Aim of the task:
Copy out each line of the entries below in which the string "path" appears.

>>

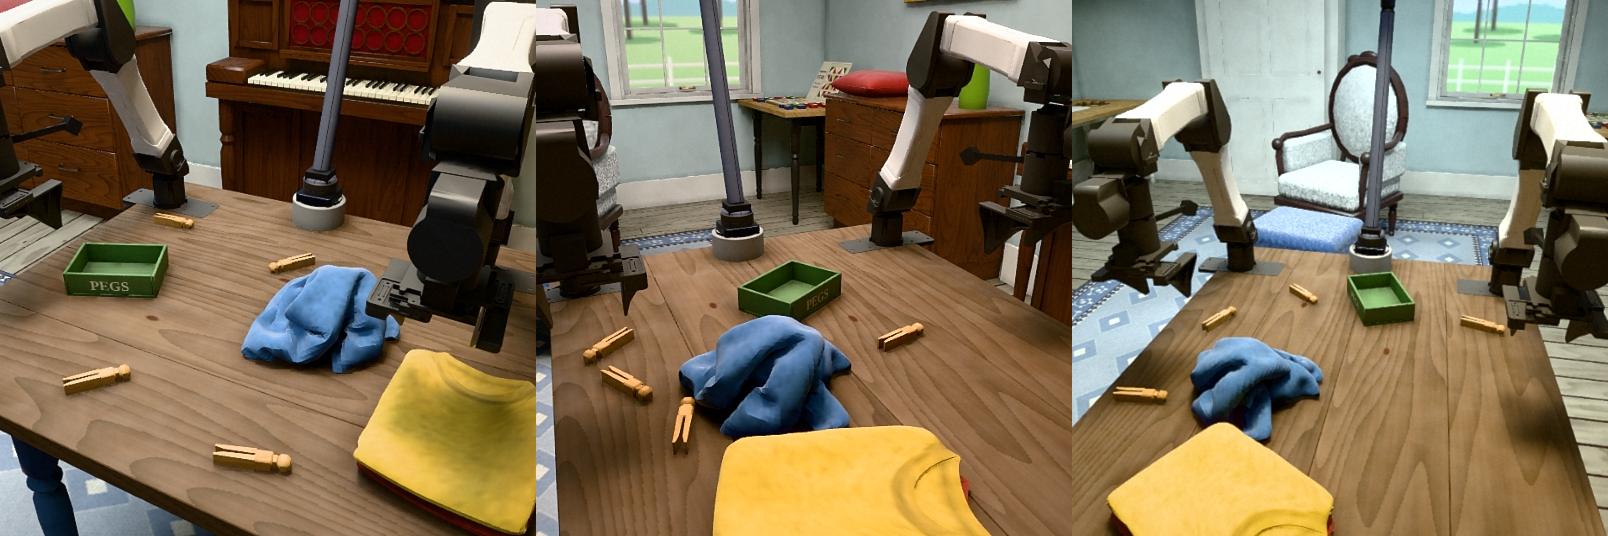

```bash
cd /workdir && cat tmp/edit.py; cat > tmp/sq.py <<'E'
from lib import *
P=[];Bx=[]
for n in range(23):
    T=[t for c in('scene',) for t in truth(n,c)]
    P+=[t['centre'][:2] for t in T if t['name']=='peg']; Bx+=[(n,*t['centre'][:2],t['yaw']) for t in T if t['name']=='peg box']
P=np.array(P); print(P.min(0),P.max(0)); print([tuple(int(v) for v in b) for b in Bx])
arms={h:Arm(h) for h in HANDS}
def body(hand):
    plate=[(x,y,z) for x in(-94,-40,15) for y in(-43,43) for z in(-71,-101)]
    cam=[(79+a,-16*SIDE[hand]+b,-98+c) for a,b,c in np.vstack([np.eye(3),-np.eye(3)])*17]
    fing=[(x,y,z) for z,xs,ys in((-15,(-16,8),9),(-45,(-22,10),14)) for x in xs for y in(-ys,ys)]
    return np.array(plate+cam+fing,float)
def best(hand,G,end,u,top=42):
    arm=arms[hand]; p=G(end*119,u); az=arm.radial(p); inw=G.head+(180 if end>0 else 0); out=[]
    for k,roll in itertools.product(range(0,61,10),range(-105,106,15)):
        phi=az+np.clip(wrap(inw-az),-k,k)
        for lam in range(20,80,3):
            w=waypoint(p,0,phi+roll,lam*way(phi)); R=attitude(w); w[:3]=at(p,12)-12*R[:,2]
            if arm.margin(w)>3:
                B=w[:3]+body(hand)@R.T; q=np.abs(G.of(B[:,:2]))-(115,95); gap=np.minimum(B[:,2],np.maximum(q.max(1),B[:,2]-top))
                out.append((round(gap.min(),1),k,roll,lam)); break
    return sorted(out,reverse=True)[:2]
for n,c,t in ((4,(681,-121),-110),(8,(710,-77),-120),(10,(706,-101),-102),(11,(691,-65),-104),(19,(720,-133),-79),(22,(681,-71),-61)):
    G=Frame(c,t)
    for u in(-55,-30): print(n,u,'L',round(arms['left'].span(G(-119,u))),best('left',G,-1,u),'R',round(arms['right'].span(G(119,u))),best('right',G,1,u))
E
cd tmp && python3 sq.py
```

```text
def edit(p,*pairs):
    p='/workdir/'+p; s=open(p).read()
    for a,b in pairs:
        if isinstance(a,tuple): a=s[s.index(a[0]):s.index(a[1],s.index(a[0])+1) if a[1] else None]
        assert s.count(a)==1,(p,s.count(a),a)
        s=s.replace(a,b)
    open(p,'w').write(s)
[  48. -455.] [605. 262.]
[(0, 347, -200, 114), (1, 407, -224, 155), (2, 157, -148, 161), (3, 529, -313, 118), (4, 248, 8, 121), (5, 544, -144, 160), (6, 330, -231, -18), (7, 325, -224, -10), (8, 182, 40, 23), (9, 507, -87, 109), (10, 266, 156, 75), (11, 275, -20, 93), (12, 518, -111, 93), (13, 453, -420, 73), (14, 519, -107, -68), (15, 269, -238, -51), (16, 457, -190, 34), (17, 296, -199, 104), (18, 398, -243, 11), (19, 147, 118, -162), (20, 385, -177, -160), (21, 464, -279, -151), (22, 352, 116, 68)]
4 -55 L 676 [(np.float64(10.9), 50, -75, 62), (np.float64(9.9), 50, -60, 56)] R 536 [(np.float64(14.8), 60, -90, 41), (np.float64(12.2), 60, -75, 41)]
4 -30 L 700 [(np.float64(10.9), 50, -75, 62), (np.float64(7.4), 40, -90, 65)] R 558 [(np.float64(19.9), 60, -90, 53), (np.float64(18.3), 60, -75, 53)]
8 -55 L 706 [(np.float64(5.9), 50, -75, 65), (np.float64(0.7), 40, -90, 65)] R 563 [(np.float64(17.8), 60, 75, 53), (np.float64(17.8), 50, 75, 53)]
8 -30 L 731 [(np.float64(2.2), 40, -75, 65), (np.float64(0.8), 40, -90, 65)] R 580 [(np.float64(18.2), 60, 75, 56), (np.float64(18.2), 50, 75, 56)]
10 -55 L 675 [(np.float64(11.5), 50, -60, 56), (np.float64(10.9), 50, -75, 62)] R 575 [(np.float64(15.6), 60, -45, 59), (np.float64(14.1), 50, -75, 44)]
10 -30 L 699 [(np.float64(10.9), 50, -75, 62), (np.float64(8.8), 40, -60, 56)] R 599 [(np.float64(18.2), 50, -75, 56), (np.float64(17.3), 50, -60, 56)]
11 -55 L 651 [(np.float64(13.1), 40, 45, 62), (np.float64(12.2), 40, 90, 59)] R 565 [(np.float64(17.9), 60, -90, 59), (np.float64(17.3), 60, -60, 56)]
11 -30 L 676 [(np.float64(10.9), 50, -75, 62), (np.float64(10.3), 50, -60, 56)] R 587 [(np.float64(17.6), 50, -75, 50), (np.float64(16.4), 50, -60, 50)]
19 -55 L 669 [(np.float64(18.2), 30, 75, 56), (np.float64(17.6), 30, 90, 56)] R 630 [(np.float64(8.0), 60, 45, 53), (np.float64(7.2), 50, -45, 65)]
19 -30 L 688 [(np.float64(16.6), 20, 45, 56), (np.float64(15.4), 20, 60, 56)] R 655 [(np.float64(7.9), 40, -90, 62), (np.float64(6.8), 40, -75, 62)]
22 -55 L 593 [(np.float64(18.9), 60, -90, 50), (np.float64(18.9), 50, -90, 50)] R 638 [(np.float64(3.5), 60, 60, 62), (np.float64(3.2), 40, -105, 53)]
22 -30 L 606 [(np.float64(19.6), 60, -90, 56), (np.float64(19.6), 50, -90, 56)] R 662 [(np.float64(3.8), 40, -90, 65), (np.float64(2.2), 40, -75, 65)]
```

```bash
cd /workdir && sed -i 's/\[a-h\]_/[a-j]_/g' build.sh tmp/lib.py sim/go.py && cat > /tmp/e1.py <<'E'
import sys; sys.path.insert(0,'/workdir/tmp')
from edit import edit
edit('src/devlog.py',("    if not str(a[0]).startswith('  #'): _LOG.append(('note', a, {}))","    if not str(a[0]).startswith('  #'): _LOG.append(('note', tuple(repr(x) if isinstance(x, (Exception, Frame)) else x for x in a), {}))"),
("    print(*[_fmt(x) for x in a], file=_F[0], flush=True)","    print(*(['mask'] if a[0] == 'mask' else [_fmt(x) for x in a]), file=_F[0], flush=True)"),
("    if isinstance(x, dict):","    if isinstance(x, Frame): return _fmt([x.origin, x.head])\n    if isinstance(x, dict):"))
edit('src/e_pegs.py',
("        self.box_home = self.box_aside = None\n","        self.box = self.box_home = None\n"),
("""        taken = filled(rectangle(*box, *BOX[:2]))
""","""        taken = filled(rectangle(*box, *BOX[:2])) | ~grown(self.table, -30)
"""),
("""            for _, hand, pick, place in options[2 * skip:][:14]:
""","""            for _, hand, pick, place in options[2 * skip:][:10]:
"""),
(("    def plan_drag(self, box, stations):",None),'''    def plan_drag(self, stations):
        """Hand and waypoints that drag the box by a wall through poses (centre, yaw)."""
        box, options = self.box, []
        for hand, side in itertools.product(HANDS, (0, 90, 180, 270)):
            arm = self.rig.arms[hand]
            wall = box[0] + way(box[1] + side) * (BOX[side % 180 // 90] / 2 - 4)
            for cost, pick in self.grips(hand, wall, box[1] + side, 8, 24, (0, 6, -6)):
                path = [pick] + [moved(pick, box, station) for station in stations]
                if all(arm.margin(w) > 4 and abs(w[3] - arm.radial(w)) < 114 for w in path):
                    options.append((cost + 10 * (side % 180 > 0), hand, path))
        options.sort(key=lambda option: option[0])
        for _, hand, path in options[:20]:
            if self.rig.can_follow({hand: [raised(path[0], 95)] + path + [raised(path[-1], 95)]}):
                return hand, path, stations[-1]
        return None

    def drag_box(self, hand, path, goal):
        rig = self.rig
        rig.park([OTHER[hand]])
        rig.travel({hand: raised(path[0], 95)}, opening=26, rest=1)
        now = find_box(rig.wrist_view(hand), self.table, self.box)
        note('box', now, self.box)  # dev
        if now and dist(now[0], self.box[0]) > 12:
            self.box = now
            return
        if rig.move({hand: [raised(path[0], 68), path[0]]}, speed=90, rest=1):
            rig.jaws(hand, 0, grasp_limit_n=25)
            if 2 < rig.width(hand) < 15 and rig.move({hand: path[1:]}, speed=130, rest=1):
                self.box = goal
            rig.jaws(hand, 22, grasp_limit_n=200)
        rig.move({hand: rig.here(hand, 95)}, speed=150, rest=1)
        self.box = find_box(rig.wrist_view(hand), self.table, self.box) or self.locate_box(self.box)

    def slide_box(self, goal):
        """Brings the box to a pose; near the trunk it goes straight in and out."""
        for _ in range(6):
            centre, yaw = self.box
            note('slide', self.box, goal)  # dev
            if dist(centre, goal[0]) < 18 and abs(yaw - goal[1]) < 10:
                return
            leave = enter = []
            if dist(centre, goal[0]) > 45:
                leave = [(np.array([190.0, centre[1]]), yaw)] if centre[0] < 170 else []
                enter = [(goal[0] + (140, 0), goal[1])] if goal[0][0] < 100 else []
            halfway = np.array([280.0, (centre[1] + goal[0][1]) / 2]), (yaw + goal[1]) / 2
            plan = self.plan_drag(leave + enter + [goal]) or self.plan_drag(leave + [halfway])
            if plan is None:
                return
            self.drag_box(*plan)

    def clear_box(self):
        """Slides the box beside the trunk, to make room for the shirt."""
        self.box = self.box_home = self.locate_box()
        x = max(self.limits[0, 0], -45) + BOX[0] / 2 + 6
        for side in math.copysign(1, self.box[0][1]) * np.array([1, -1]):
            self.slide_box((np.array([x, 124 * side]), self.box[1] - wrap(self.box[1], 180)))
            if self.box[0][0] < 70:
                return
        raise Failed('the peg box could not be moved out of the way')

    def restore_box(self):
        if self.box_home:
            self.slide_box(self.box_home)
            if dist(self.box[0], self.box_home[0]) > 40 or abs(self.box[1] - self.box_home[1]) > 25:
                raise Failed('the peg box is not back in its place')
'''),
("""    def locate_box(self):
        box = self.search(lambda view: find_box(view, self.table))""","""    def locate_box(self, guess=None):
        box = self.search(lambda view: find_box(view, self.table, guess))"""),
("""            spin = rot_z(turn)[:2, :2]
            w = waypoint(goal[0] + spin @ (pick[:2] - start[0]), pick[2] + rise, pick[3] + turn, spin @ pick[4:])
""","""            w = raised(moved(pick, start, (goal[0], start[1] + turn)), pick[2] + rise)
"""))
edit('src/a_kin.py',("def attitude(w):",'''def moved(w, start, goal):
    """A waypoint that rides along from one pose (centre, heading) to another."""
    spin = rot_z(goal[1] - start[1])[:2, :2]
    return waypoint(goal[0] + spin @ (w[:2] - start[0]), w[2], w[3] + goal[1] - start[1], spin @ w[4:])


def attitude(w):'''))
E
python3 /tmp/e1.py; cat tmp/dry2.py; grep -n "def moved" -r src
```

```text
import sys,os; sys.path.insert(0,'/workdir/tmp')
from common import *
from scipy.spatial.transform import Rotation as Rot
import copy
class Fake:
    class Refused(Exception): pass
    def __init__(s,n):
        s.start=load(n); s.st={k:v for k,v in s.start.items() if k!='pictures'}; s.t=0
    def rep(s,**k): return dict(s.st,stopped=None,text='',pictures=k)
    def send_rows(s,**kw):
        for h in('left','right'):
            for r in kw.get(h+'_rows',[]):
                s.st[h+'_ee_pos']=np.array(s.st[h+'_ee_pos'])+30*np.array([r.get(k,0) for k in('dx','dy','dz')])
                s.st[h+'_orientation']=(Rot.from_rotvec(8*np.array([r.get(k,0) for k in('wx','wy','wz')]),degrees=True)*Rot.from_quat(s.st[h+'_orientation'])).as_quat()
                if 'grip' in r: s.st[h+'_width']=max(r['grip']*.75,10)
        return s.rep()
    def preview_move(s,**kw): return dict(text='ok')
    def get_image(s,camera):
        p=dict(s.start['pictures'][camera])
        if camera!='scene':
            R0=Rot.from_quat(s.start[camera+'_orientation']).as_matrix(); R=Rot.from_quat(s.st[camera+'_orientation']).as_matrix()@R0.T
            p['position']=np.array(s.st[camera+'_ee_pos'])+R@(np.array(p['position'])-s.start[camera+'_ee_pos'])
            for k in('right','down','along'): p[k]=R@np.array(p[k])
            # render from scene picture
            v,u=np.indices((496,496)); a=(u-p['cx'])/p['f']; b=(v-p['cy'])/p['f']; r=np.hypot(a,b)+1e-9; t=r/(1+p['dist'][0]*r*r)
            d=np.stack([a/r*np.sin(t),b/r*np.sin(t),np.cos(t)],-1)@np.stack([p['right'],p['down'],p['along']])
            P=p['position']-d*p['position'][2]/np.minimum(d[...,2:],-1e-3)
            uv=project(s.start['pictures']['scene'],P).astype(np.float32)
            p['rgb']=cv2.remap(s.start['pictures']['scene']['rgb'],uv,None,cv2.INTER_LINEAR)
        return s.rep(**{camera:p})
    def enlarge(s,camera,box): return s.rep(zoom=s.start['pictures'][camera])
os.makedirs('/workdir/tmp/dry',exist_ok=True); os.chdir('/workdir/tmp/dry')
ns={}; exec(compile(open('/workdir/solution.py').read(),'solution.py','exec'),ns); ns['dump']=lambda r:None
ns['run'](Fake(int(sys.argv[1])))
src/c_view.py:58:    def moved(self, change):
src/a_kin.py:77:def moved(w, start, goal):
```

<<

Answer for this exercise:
import sys; sys.path.insert(0,'/workdir/tmp')
                path = [pick] + [moved(pick, box, station) for station in stations]
                if all(arm.margin(w) > 4 and abs(w[3] - arm.radial(w)) < 114 for w in path):
                    options.append((cost + 10 * (side % 180 > 0), hand, path))
        for _, hand, path in options[:20]:
            if self.rig.can_follow({hand: [raised(path[0], 95)] + path + [raised(path[-1], 95)]}):
                return hand, path, stations[-1]
    def drag_box(self, hand, path, goal):
        rig.travel({hand: raised(path[0], 95)}, opening=26, rest=1)
        if rig.move({hand: [raised(path[0], 68), path[0]]}, speed=90, rest=1):
            if 2 < rig.width(hand) < 15 and rig.move({hand: path[1:]}, speed=130, rest=1):
import sys,os; sys.path.insert(0,'/workdir/tmp')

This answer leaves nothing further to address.